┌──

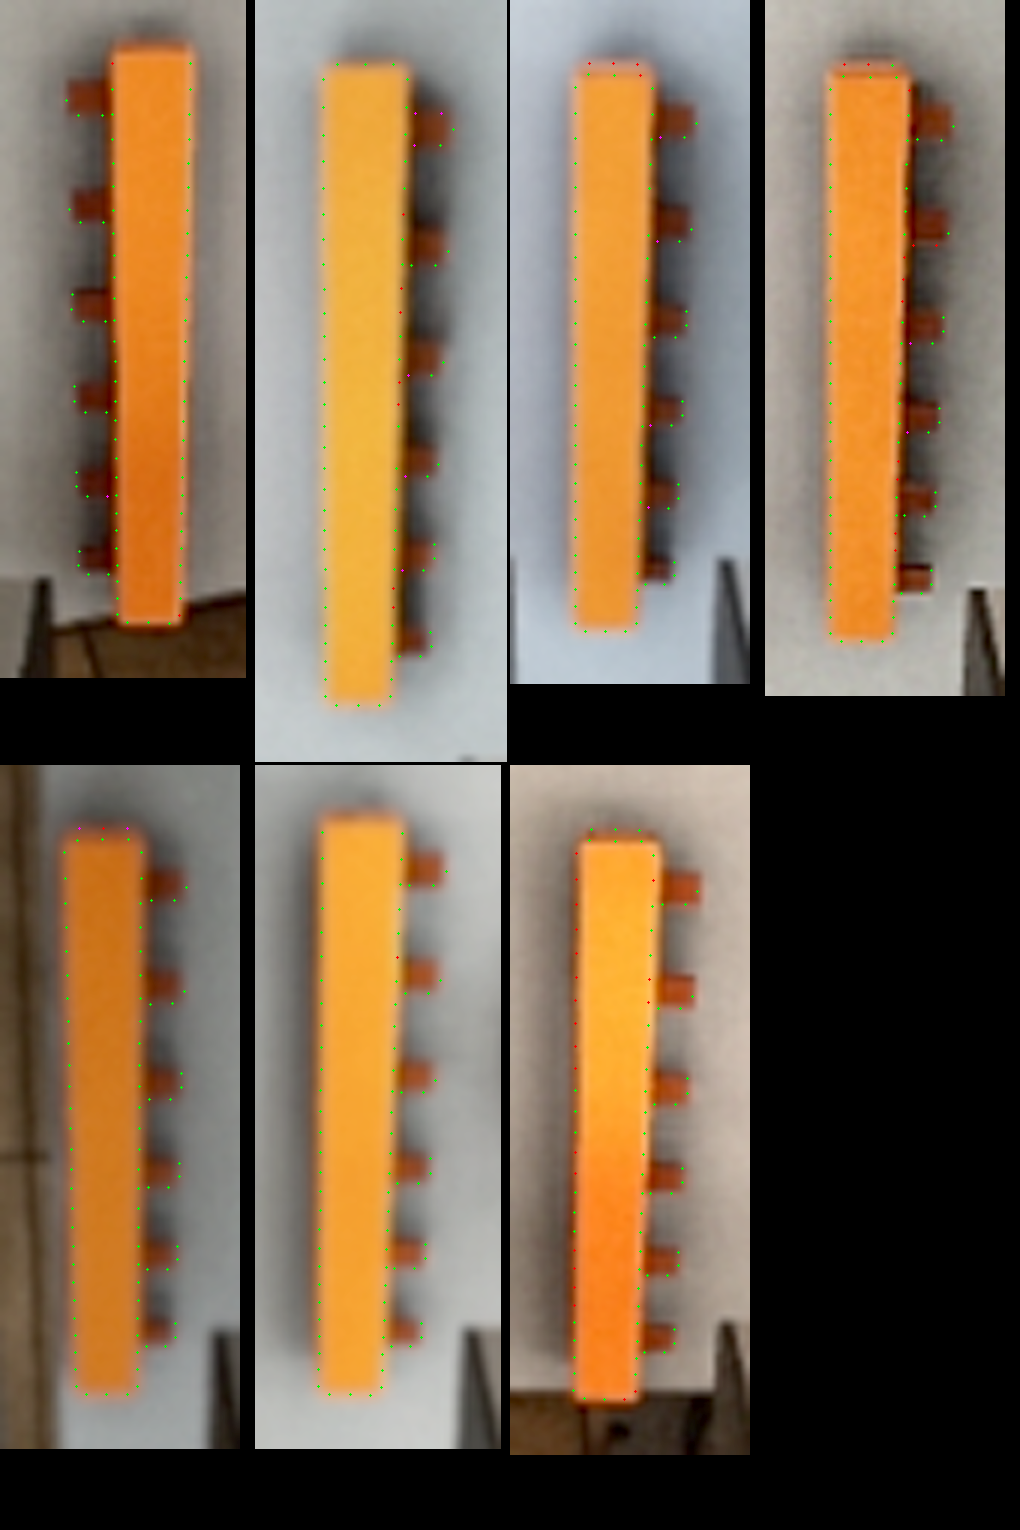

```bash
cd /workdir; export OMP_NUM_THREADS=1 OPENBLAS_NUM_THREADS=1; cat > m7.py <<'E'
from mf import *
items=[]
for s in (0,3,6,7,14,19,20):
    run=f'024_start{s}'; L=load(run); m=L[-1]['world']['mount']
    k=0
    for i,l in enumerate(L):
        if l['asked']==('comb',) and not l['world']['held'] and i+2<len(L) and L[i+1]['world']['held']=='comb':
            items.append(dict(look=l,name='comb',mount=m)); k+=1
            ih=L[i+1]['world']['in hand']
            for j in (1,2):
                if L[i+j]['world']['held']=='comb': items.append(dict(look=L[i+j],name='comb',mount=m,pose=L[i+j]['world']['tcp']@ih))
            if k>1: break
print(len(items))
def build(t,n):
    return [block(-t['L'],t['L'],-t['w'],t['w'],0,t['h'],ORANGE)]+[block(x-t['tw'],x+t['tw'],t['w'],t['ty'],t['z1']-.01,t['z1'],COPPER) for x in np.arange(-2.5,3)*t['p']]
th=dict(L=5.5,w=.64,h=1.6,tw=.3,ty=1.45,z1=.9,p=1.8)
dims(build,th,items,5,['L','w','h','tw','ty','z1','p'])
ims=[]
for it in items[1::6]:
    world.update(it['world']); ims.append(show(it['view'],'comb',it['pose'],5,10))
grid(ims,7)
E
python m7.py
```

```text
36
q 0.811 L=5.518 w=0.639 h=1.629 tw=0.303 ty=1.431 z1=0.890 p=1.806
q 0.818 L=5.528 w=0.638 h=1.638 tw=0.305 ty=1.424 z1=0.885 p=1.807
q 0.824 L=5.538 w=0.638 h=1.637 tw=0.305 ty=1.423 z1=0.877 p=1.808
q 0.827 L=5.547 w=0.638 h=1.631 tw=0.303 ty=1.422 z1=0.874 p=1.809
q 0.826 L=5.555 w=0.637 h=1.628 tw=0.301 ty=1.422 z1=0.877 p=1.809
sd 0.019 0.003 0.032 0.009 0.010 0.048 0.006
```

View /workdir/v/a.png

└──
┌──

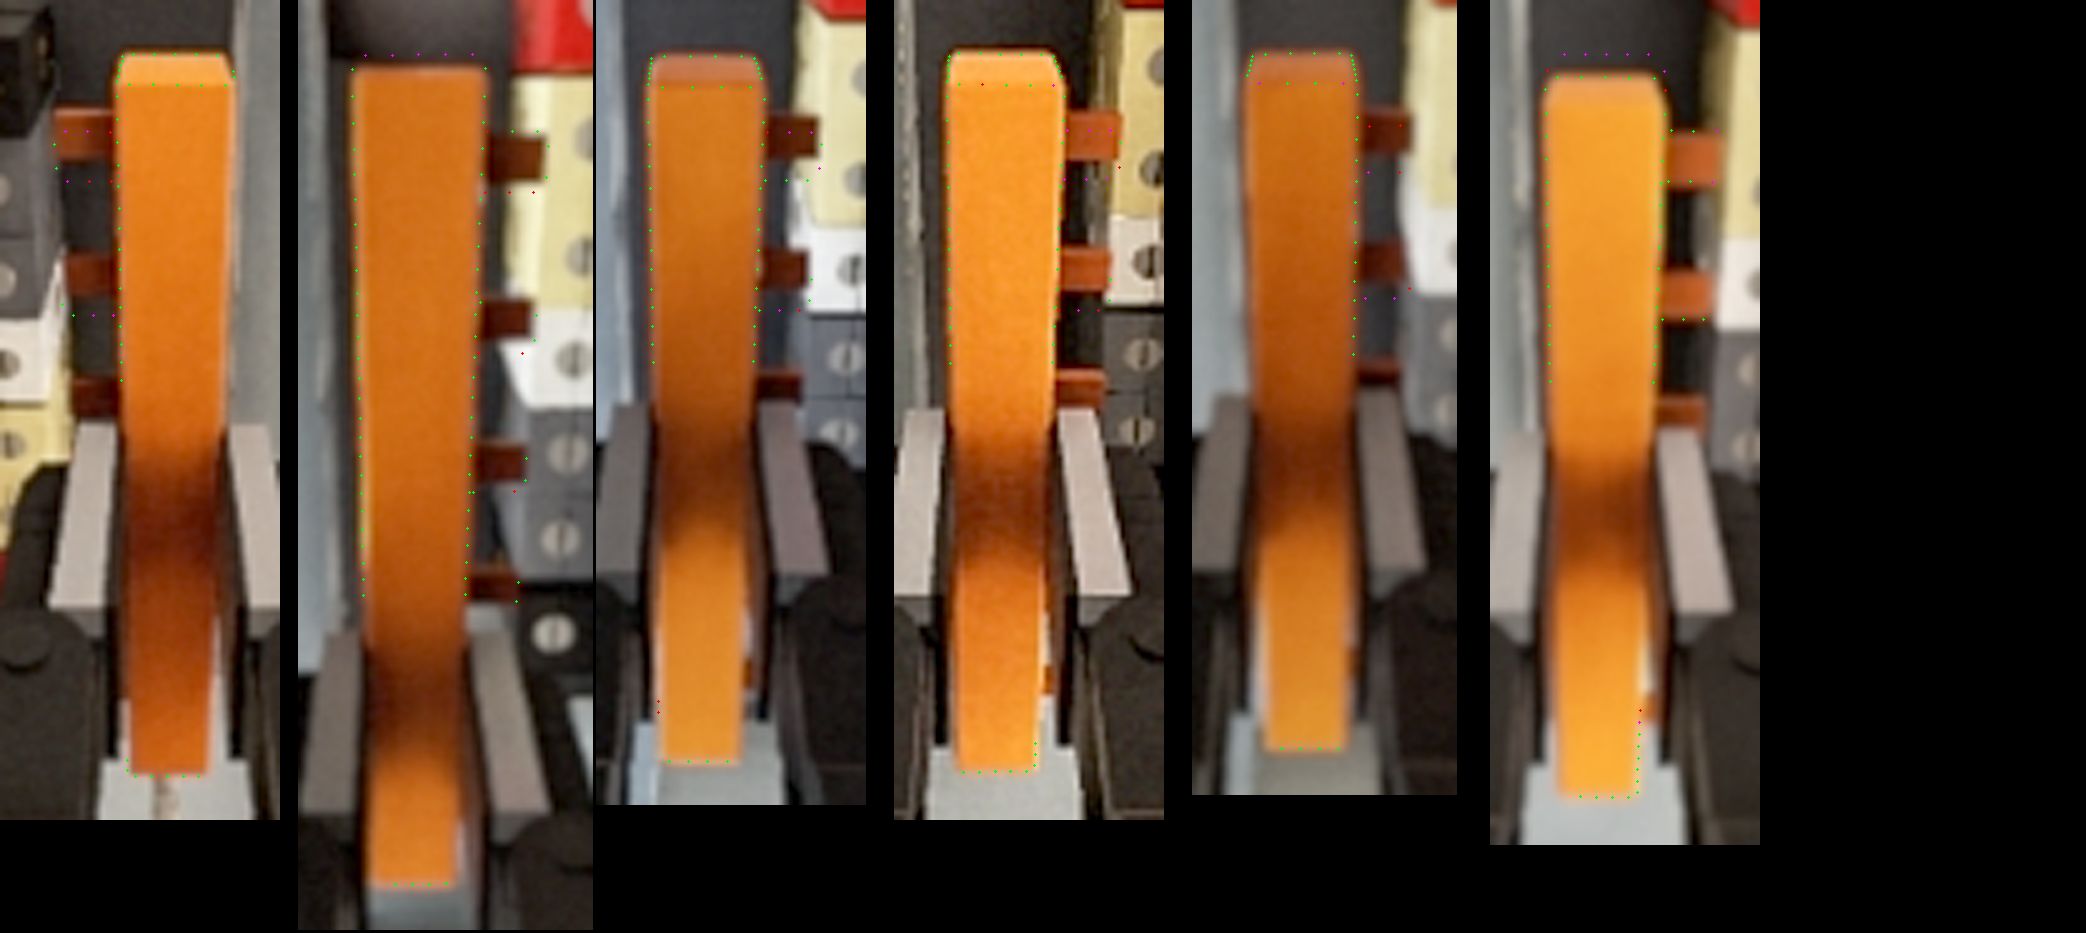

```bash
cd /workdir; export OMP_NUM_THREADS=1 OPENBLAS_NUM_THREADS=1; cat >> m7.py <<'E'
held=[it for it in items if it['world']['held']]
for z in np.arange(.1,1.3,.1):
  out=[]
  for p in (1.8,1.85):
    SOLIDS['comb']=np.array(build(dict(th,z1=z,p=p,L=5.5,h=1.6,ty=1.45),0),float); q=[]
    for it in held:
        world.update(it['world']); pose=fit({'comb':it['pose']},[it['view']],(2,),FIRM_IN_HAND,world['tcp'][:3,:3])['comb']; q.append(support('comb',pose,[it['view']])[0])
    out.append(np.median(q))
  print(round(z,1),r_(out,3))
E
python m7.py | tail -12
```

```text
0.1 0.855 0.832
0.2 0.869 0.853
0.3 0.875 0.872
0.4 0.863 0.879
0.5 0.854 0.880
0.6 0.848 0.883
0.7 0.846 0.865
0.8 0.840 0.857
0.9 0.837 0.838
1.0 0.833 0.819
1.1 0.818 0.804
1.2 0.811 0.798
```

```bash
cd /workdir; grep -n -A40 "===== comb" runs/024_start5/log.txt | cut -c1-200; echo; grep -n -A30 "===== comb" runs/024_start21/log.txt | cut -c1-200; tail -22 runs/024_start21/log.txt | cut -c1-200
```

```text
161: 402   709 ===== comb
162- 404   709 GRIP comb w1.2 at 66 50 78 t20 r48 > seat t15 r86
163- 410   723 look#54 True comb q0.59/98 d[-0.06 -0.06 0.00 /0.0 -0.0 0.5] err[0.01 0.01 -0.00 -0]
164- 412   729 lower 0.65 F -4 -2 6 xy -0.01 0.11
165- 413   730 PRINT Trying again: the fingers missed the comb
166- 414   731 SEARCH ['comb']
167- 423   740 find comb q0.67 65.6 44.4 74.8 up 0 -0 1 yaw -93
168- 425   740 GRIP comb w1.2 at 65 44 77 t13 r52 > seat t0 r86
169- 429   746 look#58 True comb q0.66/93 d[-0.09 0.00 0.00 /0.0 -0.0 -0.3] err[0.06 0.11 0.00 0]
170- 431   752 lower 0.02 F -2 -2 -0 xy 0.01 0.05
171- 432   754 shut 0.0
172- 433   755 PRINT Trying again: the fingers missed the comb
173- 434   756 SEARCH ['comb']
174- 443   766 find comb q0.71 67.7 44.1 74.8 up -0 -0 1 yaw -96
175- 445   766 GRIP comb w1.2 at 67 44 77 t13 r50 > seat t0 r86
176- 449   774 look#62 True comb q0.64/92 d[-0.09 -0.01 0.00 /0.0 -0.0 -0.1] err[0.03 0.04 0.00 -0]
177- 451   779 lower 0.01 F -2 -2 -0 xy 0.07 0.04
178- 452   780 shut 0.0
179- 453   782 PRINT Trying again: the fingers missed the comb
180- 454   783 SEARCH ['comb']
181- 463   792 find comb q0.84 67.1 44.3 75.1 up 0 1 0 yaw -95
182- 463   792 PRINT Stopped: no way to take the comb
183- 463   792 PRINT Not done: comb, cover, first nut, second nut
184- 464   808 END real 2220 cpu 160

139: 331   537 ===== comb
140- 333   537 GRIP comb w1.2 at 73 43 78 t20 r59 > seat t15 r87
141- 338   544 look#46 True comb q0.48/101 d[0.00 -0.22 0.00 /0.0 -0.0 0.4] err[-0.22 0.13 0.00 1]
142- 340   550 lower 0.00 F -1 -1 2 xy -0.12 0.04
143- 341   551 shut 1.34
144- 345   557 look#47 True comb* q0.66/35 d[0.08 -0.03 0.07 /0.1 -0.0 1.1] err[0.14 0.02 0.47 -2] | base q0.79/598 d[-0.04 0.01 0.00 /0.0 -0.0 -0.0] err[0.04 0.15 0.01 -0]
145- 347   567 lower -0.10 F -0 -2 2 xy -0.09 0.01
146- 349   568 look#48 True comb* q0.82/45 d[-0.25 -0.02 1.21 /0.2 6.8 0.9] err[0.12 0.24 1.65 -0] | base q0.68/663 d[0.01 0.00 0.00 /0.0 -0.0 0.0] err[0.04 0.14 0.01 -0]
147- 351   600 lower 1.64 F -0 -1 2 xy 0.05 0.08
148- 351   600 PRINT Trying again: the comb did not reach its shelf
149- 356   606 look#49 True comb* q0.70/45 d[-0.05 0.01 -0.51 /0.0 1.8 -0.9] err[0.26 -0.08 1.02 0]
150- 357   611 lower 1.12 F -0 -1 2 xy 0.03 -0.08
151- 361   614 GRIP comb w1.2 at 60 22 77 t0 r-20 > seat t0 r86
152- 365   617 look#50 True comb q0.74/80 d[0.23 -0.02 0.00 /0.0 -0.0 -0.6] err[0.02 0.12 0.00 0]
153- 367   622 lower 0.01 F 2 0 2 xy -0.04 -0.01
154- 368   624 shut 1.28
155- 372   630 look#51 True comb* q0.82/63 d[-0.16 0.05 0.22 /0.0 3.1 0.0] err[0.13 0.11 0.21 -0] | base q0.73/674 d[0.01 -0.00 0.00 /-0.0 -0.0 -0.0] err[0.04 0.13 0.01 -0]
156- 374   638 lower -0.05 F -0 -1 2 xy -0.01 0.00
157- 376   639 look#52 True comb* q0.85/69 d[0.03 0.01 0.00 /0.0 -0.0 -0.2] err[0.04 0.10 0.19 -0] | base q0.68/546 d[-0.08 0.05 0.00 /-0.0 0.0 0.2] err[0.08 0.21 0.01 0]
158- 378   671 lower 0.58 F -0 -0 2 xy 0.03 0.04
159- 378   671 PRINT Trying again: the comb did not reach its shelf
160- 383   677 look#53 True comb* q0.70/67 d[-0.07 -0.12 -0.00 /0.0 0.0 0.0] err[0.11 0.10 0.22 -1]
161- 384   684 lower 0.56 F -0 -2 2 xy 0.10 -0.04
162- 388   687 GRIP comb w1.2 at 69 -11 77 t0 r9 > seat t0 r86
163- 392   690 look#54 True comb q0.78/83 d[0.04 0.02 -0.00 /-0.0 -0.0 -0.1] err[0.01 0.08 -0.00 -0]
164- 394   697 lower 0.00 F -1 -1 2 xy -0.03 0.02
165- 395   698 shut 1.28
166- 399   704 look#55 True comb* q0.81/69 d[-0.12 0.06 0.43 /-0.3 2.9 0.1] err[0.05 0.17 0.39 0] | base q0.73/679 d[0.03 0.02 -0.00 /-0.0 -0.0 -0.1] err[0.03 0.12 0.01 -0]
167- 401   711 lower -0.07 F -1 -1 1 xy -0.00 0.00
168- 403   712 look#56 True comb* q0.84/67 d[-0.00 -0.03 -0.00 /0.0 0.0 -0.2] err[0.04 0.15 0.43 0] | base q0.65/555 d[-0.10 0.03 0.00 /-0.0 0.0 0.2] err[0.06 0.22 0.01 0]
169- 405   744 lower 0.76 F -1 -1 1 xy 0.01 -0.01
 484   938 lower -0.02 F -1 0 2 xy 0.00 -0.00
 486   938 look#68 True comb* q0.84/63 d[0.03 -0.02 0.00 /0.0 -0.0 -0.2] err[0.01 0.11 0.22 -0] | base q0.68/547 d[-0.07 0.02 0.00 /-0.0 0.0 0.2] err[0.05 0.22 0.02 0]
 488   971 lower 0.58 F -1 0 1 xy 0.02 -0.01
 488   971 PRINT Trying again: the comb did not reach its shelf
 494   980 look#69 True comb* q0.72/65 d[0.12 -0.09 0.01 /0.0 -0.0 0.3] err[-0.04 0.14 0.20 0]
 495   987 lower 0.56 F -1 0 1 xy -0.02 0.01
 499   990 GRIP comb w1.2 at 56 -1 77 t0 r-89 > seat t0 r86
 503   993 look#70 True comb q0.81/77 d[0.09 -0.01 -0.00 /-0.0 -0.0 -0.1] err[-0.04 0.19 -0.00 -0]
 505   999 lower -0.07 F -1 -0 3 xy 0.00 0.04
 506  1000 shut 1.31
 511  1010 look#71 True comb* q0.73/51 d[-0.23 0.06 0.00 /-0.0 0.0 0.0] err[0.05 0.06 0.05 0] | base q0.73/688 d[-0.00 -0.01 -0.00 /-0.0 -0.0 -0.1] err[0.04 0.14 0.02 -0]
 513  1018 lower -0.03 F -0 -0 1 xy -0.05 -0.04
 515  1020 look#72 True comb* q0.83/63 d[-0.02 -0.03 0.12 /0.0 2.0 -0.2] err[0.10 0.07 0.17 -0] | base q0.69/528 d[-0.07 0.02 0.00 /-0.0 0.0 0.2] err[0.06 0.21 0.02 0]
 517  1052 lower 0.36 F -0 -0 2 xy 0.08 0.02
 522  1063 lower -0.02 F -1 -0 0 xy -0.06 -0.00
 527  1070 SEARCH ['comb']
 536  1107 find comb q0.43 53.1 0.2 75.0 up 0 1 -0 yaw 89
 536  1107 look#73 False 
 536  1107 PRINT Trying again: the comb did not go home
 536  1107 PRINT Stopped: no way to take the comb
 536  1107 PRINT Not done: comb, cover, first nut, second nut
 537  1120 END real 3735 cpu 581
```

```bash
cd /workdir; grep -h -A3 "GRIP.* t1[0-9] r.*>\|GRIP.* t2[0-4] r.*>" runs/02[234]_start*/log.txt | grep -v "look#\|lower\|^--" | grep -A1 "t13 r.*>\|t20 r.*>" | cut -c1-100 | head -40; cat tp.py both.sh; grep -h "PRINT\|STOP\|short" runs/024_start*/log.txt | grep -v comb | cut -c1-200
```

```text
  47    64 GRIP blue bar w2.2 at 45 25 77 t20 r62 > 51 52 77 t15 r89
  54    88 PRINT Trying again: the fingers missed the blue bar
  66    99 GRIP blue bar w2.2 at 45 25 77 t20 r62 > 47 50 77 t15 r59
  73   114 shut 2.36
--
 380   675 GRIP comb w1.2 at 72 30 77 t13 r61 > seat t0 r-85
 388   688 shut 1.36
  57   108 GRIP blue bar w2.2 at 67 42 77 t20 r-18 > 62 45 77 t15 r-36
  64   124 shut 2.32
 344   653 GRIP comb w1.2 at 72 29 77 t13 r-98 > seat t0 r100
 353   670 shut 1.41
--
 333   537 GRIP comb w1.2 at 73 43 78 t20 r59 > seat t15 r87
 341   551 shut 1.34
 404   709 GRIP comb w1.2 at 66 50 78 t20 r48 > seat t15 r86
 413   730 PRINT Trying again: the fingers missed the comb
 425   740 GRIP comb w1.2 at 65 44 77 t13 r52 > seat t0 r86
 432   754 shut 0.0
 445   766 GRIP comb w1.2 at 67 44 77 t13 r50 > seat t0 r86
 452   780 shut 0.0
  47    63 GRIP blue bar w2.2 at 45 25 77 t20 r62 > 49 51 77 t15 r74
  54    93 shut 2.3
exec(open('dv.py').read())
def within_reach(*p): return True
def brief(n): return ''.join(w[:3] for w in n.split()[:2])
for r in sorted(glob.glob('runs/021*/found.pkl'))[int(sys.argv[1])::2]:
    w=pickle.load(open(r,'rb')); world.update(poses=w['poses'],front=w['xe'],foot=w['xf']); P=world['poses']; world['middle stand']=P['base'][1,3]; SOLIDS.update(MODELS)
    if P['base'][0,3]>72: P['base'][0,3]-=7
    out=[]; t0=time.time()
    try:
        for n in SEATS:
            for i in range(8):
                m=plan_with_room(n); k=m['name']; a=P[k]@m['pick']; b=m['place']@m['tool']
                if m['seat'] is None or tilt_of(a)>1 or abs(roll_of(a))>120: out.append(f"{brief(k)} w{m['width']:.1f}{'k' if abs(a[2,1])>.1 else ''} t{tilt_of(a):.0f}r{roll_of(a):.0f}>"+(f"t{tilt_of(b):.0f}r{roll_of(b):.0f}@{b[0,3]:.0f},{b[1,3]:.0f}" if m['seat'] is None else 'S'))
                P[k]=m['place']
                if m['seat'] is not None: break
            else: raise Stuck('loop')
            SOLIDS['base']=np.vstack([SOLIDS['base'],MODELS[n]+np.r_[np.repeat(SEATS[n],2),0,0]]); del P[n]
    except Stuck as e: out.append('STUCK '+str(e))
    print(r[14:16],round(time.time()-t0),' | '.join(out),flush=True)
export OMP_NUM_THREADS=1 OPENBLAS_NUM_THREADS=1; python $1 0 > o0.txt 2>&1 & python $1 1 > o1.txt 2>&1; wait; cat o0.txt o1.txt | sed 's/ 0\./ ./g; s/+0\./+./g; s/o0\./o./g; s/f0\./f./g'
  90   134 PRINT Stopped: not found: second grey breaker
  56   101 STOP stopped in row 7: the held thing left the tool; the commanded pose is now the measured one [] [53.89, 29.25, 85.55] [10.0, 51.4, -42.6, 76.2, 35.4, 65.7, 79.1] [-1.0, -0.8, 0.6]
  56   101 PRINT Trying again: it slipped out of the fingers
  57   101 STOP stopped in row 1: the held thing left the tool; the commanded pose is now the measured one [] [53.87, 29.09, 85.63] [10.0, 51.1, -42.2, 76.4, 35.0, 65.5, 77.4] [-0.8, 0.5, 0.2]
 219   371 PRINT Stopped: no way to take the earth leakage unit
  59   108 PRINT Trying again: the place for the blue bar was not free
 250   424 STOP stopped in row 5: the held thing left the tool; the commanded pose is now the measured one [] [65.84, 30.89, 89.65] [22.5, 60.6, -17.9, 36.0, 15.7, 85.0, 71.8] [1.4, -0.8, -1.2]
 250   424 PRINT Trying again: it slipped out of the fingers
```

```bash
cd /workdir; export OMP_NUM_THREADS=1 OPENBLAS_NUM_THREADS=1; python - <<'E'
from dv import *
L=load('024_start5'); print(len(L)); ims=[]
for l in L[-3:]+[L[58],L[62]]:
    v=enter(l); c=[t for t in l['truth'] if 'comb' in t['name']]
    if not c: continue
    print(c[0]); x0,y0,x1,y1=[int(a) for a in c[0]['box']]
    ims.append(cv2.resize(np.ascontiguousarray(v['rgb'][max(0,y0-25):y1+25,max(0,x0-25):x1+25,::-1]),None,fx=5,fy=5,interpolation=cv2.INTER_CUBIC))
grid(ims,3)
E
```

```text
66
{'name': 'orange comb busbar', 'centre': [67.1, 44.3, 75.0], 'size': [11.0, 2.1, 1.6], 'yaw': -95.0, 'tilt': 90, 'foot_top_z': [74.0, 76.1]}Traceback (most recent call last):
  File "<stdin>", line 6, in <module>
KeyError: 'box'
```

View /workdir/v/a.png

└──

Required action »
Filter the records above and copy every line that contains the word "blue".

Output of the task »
  47    64 GRIP blue bar w2.2 at 45 25 77 t20 r62 > 51 52 77 t15 r89
  54    88 PRINT Trying again: the fingers missed the blue bar
  66    99 GRIP blue bar w2.2 at 45 25 77 t20 r62 > 47 50 77 t15 r59
  57   108 GRIP blue bar w2.2 at 67 42 77 t20 r-18 > 62 45 77 t15 r-36
  47    63 GRIP blue bar w2.2 at 45 25 77 t20 r62 > 49 51 77 t15 r74
  59   108 PRINT Trying again: the place for the blue bar was not free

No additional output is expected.